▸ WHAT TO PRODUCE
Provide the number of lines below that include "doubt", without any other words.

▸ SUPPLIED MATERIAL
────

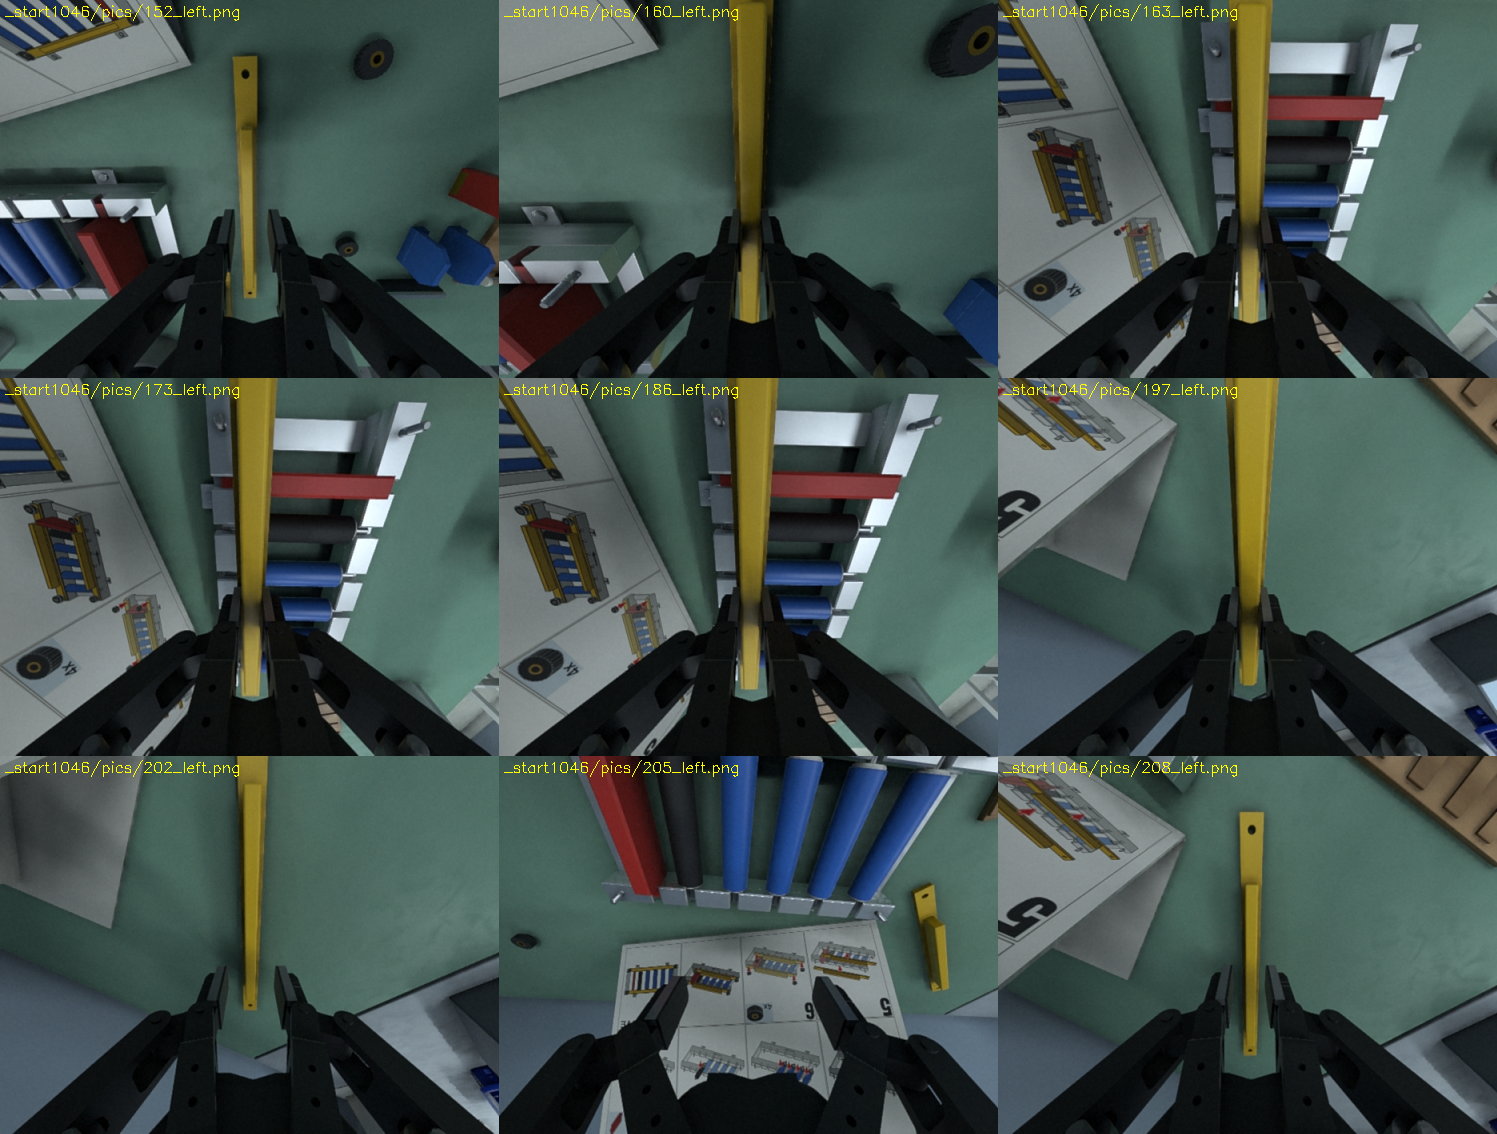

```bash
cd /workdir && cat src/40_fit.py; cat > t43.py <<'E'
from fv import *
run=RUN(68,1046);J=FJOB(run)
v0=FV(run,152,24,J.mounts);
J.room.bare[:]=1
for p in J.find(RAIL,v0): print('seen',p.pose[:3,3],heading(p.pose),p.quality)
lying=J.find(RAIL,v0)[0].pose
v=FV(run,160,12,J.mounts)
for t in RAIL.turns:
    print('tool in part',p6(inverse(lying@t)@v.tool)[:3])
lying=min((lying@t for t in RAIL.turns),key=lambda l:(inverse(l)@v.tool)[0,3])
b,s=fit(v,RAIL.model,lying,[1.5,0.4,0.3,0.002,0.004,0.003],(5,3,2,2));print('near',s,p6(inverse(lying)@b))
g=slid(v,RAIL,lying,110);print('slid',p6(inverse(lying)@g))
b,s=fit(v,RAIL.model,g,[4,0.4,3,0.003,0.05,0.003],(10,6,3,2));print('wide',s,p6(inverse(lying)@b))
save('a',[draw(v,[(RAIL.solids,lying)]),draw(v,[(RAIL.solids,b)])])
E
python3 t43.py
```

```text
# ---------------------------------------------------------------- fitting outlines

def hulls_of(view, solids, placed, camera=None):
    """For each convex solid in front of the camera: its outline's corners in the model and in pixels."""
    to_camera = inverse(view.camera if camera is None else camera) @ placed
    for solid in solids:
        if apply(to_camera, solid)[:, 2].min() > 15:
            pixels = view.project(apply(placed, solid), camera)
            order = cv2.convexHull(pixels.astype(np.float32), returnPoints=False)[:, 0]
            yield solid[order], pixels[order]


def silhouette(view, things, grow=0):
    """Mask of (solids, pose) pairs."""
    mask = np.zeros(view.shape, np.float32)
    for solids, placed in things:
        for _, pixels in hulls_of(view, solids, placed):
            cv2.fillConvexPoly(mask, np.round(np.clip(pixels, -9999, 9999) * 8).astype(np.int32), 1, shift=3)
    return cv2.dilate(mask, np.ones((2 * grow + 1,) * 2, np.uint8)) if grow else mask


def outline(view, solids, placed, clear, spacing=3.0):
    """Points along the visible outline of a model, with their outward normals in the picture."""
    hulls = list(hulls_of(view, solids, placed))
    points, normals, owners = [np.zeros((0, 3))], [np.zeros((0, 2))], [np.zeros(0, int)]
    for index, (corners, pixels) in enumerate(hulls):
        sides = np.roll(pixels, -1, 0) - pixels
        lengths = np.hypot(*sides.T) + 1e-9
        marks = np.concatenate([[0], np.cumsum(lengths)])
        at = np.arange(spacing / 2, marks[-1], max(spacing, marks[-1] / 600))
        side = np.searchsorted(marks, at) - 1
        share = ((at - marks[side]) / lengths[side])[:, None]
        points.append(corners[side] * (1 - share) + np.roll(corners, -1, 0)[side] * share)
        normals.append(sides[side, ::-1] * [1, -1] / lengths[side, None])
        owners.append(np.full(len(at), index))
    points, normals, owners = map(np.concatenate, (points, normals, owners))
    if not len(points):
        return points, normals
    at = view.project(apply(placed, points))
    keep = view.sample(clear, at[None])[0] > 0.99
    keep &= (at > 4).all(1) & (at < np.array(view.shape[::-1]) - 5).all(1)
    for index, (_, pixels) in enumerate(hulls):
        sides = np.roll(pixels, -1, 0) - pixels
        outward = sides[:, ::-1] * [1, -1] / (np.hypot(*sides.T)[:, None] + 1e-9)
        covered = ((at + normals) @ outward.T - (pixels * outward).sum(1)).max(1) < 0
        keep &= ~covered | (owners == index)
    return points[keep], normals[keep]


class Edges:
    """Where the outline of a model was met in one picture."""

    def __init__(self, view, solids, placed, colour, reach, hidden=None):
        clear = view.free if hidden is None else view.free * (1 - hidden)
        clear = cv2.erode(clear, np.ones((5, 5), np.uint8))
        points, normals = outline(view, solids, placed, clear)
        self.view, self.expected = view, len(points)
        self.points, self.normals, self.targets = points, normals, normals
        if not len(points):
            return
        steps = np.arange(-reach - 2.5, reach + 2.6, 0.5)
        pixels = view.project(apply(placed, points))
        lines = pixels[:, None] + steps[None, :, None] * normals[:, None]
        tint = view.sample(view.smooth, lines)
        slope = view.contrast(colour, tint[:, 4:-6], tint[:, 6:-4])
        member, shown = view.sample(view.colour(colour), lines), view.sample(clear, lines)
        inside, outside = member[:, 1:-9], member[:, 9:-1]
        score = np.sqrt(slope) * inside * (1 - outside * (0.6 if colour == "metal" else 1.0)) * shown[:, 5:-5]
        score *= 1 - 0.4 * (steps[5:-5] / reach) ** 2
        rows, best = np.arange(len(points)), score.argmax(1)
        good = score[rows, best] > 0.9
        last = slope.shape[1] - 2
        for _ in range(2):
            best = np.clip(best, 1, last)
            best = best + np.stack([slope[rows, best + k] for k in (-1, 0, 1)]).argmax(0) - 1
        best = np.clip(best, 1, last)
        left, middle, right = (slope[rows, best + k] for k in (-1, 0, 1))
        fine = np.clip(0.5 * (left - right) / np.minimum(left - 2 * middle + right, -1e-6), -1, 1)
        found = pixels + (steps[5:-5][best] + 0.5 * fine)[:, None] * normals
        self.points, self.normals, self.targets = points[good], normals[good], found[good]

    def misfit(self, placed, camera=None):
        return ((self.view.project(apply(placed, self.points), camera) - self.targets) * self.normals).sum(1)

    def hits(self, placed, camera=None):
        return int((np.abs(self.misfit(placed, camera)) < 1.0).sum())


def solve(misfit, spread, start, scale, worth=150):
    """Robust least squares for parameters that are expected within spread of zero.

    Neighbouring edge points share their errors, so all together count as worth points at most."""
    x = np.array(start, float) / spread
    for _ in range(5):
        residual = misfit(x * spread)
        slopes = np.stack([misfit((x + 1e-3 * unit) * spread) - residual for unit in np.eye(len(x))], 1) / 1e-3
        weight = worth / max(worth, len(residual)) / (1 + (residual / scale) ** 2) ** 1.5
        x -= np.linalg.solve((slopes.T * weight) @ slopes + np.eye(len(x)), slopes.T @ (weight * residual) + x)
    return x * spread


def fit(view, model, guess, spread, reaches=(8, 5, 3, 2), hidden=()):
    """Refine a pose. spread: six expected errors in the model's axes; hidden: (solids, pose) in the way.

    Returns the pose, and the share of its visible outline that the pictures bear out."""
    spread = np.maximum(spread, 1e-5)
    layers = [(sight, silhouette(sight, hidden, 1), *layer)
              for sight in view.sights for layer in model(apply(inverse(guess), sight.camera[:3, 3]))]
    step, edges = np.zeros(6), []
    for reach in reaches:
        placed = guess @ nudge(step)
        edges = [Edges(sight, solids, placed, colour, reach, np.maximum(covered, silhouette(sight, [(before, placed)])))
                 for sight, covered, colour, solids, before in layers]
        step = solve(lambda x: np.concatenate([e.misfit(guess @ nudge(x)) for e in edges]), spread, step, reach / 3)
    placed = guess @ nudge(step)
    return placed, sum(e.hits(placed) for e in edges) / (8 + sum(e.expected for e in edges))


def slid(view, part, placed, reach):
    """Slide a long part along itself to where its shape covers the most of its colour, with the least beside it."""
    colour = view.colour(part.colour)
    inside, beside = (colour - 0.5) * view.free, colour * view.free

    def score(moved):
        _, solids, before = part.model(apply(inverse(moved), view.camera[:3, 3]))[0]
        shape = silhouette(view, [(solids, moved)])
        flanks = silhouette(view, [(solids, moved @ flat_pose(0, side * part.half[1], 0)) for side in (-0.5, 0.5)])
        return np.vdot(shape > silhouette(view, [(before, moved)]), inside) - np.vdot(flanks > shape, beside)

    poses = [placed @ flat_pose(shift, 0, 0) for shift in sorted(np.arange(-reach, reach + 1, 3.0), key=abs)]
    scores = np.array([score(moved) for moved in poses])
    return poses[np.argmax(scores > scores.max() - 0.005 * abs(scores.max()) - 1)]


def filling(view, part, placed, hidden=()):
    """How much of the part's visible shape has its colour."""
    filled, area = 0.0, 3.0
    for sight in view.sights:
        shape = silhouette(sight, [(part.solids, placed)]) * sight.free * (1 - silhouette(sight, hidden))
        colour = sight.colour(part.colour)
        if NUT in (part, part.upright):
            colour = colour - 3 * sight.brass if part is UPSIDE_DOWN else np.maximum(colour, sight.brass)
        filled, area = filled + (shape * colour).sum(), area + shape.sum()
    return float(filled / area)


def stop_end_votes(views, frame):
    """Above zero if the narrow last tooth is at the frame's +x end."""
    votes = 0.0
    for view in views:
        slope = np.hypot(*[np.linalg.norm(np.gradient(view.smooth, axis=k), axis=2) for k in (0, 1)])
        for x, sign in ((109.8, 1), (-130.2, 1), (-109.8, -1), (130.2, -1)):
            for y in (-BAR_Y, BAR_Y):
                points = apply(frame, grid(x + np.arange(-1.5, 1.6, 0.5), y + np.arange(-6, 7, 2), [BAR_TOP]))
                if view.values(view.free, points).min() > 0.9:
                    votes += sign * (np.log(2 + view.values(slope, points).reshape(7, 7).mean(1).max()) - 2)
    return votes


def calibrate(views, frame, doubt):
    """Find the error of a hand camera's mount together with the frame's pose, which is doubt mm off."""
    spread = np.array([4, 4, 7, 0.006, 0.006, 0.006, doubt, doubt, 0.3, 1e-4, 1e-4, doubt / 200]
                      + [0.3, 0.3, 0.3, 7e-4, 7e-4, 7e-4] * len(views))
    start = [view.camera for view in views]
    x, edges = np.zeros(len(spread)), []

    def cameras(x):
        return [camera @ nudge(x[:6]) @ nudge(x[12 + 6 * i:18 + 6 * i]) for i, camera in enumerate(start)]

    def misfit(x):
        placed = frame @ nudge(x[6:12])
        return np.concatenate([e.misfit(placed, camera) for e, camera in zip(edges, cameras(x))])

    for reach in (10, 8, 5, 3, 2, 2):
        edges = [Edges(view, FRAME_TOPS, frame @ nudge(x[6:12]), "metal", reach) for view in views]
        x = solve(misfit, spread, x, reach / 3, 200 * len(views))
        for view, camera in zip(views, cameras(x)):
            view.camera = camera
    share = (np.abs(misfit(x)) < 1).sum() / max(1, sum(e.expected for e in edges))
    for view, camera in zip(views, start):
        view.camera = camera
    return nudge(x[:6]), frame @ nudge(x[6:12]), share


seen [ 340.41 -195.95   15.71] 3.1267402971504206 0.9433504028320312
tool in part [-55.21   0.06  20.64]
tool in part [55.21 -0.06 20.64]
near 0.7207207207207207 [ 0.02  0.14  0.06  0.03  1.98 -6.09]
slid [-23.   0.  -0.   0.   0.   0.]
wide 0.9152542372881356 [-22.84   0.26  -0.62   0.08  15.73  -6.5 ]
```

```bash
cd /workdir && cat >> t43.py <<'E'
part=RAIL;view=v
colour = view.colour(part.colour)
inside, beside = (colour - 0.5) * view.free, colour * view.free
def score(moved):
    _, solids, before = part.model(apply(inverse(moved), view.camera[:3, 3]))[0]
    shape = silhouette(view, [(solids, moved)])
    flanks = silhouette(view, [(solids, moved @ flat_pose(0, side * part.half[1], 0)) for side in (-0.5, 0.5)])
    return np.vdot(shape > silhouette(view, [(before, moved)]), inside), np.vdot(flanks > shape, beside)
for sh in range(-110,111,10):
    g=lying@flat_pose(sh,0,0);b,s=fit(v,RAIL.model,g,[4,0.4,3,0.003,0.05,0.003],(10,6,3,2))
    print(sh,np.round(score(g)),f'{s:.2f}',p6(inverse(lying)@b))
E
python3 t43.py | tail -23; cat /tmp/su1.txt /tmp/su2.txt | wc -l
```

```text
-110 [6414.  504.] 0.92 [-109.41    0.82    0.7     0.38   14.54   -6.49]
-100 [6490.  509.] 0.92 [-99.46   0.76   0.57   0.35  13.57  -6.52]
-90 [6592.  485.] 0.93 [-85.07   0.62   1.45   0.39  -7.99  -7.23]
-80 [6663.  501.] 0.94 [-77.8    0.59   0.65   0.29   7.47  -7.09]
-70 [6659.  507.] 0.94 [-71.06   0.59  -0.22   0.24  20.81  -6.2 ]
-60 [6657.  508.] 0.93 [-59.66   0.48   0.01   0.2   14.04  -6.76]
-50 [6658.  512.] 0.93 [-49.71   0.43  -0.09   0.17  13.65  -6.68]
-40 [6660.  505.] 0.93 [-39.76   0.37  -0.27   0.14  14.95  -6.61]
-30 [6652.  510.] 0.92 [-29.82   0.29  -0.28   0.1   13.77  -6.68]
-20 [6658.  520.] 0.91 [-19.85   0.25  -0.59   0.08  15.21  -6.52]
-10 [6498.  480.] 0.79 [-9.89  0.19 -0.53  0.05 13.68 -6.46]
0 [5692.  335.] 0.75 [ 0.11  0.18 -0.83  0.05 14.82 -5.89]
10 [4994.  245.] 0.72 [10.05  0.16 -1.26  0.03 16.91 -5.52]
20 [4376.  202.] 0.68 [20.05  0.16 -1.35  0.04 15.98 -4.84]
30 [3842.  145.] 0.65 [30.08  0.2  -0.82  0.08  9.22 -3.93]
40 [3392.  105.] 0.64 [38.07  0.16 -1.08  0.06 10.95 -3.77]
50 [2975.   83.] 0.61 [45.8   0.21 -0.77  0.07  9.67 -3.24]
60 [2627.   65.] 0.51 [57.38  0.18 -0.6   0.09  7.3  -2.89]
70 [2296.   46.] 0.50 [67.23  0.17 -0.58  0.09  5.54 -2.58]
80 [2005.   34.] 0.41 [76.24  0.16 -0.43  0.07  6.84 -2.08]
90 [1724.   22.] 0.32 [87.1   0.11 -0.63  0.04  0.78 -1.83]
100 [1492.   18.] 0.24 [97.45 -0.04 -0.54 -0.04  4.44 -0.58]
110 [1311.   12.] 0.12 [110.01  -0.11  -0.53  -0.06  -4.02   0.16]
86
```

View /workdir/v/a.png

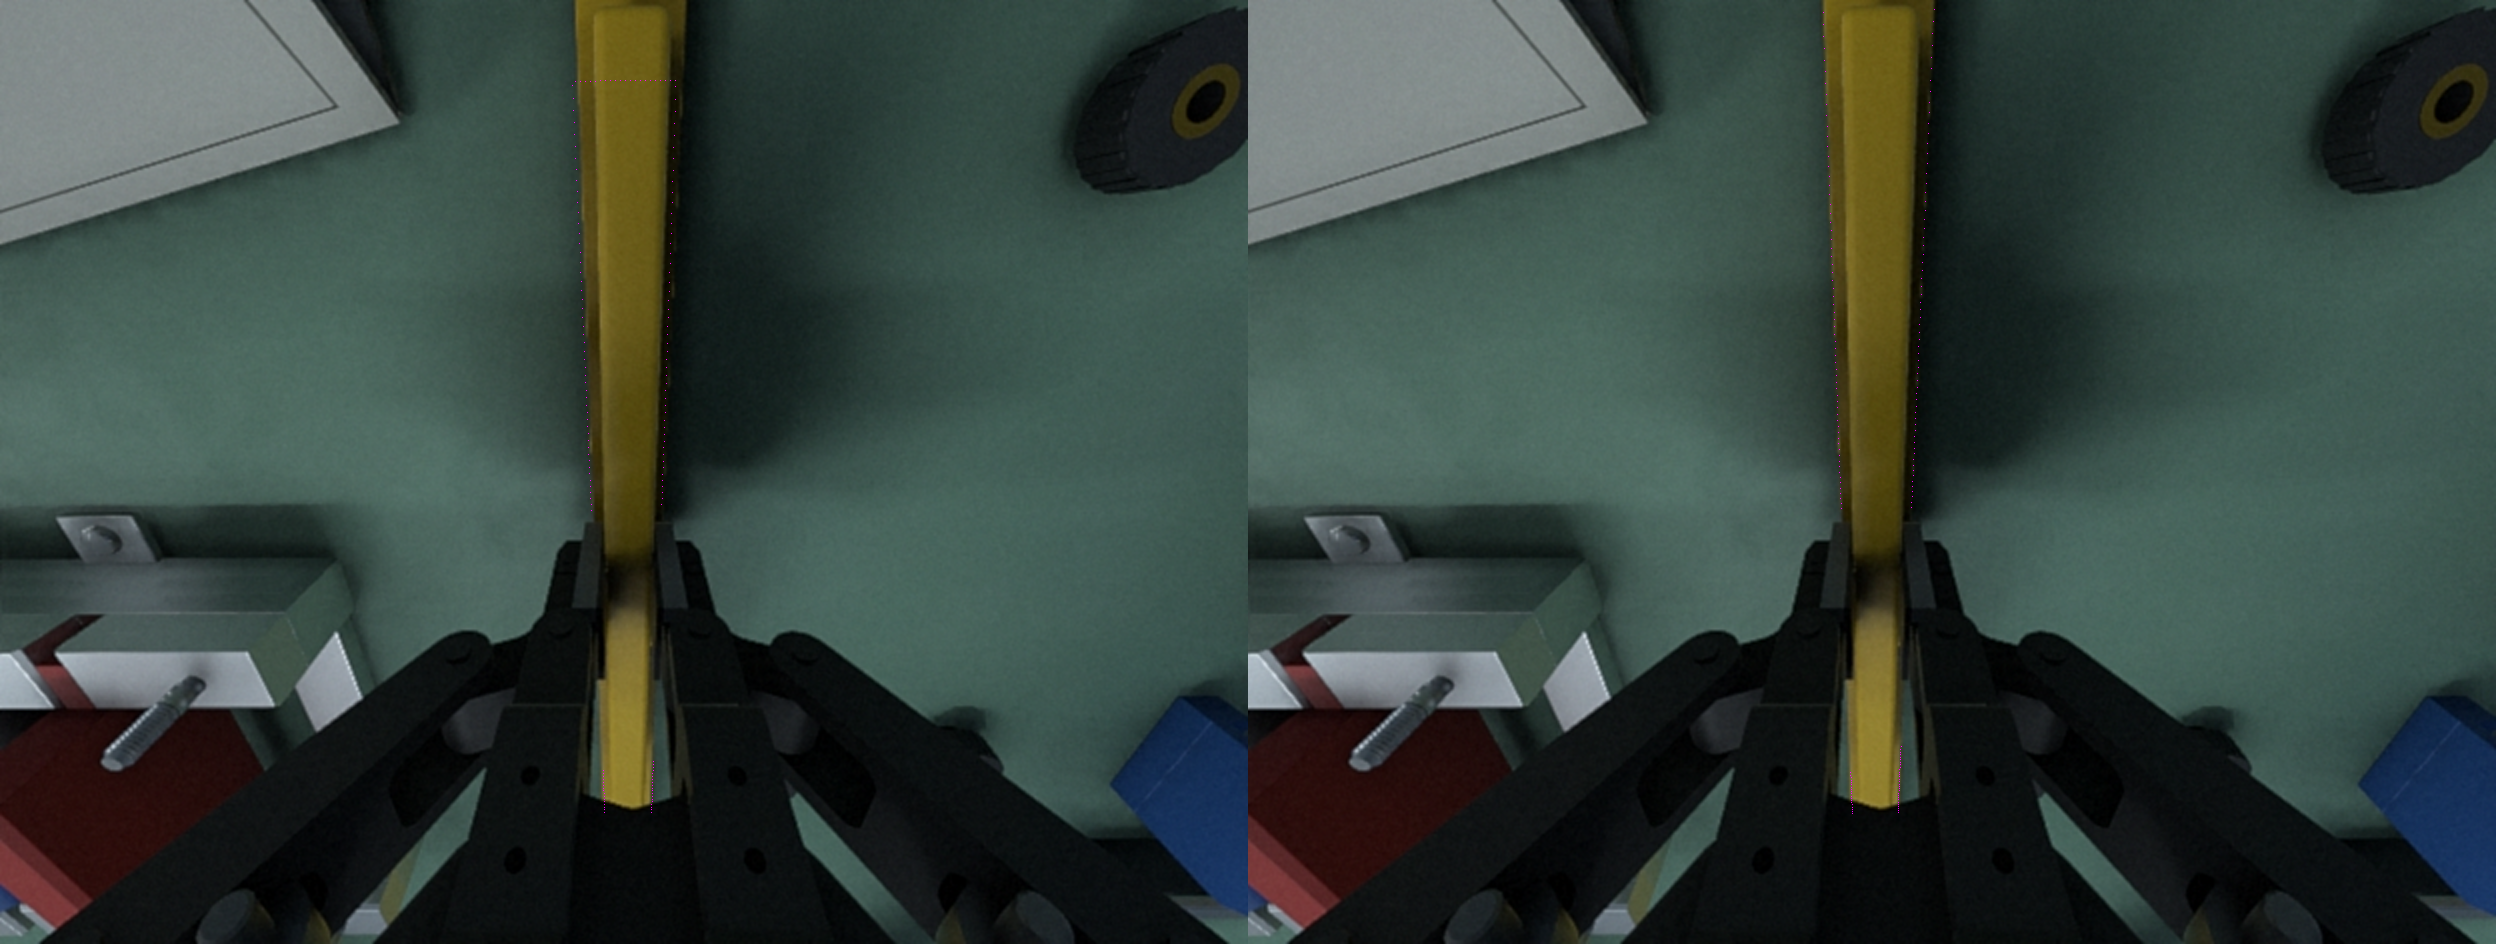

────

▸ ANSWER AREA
3